The memory also seems to be especially affected by physical conditions. Fatigue and nervous exhaustion for the time being greatly diminish its power; some forms of disease erase its impressions in whole or in part, while the weakness of age first betrays itself in this faculty. Since, then, physical conditions so obviously and directly modify this power, it is but natural to expect that so great a change as that from wakeful activity to sleep might decidedly affect its action. The thoughts which pass through the mind in revery or abstraction often leave very slight traces. Suddenly startled from such a waking dream by a practical claim, we can scarcely, the moment after, recall what it was which so occupied us. These facts are sufficient to overcome the antecedent improbability of continuous mental action, arising from the want of memory, and to leave the way open for proof.

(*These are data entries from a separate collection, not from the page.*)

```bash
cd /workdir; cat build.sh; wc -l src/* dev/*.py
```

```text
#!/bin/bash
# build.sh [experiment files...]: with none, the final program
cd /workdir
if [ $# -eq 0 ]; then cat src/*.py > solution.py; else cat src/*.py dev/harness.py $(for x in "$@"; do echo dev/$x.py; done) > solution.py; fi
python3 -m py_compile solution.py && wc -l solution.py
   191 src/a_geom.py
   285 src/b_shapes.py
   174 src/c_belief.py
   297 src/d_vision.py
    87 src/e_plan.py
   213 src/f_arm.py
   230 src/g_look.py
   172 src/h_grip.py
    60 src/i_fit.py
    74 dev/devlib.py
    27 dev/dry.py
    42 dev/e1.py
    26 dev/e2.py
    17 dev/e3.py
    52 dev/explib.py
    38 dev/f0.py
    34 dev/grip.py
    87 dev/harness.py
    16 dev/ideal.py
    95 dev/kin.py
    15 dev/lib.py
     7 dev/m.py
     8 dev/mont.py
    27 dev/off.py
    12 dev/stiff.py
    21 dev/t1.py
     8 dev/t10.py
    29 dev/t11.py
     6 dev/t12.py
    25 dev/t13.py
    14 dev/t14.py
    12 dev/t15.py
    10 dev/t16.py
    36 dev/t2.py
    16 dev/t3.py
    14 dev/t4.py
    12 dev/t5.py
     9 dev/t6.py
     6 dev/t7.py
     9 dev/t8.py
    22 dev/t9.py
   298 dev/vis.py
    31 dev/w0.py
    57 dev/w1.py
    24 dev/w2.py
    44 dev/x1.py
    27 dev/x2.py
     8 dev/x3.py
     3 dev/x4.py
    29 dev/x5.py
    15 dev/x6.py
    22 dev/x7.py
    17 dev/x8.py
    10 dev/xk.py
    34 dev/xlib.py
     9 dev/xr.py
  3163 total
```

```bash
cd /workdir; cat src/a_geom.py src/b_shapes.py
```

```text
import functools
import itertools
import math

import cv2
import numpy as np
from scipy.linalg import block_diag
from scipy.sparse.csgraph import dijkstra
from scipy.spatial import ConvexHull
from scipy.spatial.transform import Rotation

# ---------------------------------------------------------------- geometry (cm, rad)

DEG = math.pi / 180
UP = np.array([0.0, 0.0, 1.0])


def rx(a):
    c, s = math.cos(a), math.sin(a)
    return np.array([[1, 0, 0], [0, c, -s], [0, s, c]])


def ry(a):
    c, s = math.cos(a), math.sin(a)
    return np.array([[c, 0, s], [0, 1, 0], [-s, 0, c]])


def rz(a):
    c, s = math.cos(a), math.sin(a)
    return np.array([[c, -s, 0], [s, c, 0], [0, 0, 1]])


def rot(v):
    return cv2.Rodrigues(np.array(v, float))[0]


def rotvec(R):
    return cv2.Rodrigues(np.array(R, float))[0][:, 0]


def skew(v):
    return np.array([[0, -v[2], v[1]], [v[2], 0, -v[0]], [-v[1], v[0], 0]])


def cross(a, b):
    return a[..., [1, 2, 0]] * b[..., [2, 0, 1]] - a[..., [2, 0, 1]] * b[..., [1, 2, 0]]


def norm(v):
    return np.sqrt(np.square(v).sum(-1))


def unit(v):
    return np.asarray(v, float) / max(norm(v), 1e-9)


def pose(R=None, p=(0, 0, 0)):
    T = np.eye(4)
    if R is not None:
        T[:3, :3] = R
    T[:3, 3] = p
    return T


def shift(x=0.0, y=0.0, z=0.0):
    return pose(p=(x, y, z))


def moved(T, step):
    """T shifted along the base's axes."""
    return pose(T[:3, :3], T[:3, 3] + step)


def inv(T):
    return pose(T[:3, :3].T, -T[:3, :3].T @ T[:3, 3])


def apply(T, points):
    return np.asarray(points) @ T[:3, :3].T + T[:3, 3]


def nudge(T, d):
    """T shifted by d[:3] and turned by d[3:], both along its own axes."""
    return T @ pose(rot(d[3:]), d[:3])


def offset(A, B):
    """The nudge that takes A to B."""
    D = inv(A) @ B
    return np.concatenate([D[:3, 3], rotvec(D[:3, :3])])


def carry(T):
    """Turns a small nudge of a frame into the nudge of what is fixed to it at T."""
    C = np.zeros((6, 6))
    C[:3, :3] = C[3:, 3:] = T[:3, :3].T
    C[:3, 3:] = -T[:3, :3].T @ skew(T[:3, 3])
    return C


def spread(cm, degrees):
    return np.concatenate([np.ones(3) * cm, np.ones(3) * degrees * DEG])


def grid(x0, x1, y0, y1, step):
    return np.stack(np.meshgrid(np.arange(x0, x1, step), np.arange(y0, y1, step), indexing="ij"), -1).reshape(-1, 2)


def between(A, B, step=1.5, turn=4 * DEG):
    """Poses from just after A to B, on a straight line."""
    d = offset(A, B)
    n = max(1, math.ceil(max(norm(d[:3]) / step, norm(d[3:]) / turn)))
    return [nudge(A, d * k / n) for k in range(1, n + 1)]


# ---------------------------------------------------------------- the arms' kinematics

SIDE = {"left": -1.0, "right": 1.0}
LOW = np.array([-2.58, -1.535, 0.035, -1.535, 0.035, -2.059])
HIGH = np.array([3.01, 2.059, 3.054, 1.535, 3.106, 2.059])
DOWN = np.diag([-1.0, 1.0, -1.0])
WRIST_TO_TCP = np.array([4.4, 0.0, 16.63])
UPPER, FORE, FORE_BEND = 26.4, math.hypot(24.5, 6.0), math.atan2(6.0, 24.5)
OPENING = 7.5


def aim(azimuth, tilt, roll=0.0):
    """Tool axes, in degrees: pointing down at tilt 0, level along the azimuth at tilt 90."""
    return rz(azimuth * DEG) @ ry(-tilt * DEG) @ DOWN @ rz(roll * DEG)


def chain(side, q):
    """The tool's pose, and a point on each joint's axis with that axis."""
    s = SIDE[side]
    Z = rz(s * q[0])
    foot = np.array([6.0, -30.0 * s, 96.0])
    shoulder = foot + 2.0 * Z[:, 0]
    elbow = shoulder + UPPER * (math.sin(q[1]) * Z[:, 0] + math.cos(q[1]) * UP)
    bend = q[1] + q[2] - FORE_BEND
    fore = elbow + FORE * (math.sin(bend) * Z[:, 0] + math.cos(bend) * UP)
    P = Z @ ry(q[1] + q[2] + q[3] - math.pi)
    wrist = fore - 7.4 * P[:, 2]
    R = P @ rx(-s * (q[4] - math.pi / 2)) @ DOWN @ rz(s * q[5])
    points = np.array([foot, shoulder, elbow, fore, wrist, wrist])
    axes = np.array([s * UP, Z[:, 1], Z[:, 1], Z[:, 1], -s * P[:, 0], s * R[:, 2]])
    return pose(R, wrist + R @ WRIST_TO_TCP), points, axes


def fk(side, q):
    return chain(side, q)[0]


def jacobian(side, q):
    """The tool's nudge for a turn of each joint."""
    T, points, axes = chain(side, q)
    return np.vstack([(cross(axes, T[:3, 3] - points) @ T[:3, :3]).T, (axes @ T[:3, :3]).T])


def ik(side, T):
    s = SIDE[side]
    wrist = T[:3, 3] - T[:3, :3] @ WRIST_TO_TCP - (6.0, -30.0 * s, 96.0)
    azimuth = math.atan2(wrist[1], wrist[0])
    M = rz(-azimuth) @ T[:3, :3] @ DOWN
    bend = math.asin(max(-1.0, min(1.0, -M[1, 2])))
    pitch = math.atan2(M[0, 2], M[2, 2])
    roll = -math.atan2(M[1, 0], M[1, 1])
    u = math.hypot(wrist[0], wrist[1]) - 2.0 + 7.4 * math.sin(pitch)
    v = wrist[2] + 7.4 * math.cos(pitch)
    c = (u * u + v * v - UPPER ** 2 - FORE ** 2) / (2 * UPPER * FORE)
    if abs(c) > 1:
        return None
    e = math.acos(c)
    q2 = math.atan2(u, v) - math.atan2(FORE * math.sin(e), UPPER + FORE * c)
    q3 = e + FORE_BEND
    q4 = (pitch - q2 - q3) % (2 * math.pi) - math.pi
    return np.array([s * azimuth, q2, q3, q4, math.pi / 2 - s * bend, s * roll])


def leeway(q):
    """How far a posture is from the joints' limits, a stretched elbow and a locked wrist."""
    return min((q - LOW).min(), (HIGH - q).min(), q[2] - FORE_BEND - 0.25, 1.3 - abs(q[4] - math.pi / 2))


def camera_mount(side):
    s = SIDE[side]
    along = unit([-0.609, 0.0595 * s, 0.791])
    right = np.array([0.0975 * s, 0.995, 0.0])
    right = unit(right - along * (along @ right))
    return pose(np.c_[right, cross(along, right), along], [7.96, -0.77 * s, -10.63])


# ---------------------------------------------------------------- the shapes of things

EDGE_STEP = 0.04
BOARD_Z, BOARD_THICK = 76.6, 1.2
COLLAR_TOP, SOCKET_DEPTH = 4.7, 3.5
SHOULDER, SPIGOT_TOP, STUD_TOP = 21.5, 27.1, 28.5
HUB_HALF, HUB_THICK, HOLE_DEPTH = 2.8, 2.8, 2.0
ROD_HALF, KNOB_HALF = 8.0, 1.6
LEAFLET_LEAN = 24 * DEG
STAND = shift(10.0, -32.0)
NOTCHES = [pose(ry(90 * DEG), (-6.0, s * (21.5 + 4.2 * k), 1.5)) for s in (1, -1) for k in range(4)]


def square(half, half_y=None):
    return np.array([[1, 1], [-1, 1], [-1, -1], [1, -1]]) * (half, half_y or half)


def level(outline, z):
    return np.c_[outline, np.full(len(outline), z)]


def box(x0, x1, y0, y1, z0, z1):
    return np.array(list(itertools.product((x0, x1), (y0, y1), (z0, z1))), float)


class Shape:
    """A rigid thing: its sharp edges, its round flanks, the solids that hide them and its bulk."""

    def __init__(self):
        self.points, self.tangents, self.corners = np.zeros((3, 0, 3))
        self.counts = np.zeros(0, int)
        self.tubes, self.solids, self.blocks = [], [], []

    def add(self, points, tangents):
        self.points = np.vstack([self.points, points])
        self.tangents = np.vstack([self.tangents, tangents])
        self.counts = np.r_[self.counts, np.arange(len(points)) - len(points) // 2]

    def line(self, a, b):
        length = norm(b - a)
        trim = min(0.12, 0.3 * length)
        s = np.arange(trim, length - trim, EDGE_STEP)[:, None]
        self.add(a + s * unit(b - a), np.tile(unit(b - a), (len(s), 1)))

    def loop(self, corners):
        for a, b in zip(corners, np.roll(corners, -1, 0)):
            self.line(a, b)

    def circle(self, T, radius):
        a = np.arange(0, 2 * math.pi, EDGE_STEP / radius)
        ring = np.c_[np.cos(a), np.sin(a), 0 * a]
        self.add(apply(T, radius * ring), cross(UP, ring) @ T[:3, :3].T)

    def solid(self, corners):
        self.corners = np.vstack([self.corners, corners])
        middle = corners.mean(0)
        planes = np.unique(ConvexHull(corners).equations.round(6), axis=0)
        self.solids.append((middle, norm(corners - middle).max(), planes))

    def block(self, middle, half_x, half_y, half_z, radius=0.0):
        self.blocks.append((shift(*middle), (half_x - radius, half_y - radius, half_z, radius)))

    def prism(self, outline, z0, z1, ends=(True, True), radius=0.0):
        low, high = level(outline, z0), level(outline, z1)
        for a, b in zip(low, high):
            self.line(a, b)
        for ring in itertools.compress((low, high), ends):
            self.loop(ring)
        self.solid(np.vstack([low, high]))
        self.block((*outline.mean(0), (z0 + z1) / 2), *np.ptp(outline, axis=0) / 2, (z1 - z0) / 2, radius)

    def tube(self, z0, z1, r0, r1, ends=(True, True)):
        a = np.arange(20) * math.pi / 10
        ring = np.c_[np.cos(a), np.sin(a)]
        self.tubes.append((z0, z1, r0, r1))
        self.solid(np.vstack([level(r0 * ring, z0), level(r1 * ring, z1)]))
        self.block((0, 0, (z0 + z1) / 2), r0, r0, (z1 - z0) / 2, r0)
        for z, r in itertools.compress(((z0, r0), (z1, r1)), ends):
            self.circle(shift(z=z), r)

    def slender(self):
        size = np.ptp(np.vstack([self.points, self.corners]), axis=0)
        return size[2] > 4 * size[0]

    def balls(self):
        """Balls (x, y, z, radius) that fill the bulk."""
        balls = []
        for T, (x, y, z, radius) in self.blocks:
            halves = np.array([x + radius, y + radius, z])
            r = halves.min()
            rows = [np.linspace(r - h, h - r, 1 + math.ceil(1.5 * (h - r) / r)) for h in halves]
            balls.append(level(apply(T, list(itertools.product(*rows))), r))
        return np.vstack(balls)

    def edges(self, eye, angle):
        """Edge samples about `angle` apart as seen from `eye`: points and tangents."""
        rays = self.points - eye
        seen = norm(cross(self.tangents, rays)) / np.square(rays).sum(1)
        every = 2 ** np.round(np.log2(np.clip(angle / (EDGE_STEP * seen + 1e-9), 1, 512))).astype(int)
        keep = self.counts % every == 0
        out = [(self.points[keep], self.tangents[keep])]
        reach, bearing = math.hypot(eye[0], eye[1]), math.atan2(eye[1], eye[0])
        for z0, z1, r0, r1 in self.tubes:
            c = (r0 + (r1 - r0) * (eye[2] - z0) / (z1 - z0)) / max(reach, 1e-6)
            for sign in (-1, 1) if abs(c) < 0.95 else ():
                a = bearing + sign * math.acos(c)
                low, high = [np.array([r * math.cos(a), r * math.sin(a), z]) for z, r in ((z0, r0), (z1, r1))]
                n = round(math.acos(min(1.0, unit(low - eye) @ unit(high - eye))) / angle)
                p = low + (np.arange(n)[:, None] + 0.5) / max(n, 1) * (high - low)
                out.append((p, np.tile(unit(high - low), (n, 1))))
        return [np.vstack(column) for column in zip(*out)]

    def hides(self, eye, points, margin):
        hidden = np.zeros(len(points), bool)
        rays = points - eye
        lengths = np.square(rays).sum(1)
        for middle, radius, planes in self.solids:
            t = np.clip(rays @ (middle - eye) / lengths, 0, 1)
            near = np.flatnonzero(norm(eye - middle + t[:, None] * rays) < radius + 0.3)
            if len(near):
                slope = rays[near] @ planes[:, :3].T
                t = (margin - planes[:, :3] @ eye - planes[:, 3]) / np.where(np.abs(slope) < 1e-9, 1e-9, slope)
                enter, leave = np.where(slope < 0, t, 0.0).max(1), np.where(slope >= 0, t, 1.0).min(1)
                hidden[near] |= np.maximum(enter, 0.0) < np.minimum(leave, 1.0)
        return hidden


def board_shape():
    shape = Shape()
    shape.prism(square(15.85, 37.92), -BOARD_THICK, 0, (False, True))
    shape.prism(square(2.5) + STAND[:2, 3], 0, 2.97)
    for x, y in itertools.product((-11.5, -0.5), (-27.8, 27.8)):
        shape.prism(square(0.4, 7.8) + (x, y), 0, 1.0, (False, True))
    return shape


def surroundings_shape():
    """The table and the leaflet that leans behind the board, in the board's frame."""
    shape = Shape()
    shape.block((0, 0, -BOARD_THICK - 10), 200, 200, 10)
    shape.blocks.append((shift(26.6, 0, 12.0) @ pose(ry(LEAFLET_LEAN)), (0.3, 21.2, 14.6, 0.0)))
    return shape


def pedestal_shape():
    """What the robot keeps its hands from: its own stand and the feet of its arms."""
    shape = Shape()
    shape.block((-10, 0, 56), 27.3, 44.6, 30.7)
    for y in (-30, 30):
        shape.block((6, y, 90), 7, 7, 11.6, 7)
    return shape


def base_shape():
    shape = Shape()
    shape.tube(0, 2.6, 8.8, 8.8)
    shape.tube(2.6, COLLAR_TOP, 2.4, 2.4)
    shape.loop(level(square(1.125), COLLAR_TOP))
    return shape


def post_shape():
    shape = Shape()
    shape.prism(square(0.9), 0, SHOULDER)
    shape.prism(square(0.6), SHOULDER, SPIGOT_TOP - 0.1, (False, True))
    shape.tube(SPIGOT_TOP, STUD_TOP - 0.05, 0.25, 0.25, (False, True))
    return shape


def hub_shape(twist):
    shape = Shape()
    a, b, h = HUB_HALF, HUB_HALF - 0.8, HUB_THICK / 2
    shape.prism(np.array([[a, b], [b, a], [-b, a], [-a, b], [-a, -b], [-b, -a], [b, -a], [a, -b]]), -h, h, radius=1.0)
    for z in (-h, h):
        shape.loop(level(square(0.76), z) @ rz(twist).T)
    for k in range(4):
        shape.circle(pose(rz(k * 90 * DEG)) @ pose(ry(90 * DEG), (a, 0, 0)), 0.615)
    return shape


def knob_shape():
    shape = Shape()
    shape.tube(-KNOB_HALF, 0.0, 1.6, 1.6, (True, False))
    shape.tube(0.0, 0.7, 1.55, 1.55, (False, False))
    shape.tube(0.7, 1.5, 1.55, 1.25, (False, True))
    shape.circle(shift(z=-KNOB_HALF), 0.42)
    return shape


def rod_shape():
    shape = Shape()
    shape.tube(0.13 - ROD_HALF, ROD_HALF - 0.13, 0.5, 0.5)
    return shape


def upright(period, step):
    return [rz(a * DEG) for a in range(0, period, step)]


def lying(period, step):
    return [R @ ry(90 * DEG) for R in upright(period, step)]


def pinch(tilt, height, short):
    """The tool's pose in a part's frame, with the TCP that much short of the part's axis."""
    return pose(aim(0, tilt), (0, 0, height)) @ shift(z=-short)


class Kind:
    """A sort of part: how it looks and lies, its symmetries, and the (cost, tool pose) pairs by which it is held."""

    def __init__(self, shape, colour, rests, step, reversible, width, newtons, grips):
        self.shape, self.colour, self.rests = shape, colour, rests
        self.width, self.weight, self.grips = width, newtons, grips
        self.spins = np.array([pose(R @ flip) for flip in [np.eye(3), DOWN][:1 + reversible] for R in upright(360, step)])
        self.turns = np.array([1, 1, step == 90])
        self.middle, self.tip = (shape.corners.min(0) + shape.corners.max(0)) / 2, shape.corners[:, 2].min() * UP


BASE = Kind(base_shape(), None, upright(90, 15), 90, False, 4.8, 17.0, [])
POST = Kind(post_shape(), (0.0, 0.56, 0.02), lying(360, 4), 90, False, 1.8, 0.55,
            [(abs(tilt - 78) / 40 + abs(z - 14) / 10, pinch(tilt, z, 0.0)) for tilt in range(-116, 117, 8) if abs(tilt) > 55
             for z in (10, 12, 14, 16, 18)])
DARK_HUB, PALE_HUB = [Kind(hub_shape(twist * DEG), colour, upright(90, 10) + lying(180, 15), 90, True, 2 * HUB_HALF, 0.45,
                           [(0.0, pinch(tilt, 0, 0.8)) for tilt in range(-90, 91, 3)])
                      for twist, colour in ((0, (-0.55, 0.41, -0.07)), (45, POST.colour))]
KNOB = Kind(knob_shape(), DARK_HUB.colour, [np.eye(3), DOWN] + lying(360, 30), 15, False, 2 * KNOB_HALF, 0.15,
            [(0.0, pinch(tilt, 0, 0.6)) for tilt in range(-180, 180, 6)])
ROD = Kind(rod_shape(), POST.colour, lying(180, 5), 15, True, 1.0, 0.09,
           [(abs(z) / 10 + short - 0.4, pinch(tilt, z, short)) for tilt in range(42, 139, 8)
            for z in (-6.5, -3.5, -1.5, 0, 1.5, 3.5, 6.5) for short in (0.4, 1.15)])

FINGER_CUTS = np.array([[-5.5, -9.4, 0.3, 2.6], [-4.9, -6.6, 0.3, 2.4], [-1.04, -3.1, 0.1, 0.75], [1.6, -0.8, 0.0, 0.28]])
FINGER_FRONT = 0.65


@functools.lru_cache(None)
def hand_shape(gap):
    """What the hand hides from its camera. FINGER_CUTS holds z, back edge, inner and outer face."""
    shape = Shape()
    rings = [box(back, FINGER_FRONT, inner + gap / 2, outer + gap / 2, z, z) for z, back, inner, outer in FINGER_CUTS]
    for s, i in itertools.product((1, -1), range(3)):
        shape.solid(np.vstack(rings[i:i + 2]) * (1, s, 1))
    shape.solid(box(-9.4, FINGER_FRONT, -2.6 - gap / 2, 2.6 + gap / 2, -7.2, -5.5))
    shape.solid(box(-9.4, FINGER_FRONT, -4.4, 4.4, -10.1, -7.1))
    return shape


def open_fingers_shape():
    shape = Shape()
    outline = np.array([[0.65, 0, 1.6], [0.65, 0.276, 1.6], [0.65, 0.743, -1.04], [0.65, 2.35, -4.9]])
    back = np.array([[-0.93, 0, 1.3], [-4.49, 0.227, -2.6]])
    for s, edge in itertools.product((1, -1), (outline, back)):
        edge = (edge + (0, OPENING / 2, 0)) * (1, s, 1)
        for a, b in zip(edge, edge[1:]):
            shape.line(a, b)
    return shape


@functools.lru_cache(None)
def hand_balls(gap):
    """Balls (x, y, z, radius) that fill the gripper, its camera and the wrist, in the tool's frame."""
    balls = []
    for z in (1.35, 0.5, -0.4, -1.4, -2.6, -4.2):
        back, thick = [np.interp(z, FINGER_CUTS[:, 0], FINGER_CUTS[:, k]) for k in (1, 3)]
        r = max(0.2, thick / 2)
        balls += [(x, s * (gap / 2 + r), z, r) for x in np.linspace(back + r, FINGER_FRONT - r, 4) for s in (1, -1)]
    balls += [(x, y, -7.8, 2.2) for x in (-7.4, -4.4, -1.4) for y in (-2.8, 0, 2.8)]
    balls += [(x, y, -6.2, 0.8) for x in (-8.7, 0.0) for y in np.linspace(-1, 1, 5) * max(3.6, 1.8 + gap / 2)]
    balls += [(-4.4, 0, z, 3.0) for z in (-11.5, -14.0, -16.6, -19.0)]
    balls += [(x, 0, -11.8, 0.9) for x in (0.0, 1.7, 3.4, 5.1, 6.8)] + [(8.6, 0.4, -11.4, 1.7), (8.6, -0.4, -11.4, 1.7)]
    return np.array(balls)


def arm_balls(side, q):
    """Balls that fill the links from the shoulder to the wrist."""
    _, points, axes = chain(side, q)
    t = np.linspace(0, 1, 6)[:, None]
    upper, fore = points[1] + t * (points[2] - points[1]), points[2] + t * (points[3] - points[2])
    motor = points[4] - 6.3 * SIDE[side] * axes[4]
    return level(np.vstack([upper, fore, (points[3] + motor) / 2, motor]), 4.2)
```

The most obvious facts which go to establish the constant activity of mind are dreams. The memory does testify to a large amount of movement in hours of sleep not to be distinguished by external signs from other periods of repose. Some habitually dream: that is, the play of imagery, the dumb show in the hours of darkness, the spectral troop of the sportive thoughts pass and repass within the scope of mental vision, and the person, on waking, remains mindful of this fleet, flitting assemblage of this masquerade of his thoughts escaping the control of the senses and the voluntary life. Now, though others rarely dream, that is, rarely recall these shadows of the mind, leaving no more visible traces on the external life than do the clouds that fly through the heavens on the earth which they darken for the moment, this fact goes but a little way to weaken the presumption, that they are not very different from their fellows; that the rehearsal of dreams is only a little more interior and close-locked in the one case than in the other.